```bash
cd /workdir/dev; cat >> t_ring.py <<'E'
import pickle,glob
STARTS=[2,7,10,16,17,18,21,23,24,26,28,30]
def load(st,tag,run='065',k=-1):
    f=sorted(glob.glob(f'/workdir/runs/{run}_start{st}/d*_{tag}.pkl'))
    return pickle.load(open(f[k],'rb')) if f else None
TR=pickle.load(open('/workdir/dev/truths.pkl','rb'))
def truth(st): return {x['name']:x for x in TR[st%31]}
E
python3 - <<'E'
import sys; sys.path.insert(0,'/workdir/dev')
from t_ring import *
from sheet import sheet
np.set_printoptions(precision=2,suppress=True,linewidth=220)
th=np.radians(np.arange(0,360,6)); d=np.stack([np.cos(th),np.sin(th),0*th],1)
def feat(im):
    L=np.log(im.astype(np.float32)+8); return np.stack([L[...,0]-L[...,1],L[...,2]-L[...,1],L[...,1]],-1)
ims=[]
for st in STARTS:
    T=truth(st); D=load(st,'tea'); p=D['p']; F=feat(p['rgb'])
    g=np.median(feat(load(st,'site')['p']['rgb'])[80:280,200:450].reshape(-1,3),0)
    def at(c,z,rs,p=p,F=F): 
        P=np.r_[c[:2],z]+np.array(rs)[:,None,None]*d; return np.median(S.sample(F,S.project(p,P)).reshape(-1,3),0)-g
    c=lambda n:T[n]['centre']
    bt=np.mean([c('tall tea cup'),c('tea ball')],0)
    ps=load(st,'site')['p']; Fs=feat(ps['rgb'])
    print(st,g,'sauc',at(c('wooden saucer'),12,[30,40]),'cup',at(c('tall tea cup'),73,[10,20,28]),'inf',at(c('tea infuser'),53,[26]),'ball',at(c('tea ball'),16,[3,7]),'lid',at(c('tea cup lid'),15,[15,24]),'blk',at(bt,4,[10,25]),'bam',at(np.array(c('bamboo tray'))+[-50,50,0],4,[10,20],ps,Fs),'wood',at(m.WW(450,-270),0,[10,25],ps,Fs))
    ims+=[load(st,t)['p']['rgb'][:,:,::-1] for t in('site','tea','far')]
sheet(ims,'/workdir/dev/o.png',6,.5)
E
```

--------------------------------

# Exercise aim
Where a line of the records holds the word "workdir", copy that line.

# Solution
cd /workdir/dev; cat >> t_ring.py <<'E'
    f=sorted(glob.glob(f'/workdir/runs/{run}_start{st}/d*_{tag}.pkl'))
TR=pickle.load(open('/workdir/dev/truths.pkl','rb'))
import sys; sys.path.insert(0,'/workdir/dev')
sheet(ims,'/workdir/dev/o.png',6,.5)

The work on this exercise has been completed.